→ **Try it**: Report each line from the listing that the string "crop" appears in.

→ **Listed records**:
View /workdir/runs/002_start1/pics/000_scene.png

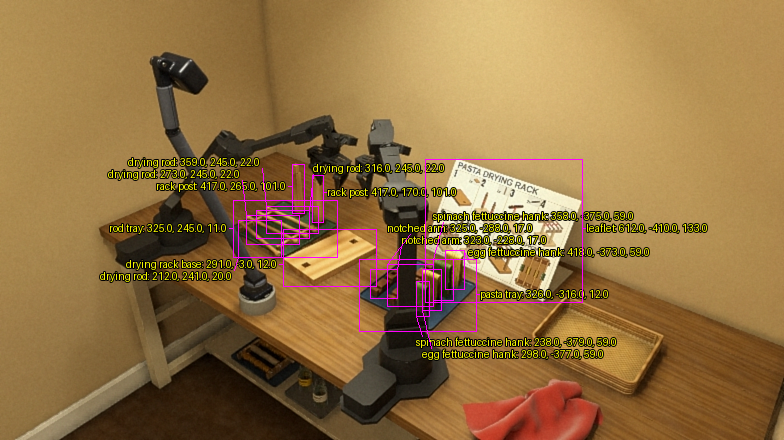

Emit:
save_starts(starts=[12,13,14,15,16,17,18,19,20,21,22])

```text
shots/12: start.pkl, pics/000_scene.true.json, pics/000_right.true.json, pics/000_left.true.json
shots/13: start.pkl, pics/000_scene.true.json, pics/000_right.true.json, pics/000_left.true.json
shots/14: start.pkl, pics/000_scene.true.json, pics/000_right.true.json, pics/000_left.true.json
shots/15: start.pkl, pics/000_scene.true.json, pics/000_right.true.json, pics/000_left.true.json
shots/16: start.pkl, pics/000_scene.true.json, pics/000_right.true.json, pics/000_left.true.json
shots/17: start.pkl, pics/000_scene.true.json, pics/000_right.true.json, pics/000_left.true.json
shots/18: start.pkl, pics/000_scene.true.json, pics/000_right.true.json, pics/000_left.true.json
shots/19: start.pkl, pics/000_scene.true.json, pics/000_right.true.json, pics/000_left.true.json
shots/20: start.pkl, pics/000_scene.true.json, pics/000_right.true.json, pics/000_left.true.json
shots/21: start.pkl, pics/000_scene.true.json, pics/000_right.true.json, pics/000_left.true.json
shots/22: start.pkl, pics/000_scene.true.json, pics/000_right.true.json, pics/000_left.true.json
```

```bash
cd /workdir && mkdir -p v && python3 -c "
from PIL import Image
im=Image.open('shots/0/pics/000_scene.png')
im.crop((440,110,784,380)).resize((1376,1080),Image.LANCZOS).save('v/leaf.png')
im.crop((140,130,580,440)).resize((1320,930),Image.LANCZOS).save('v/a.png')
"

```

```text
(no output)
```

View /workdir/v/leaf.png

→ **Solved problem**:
im.crop((440,110,784,380)).resize((1376,1080),Image.LANCZOS).save('v/leaf.png')
im.crop((140,130,580,440)).resize((1320,930),Image.LANCZOS).save('v/a.png')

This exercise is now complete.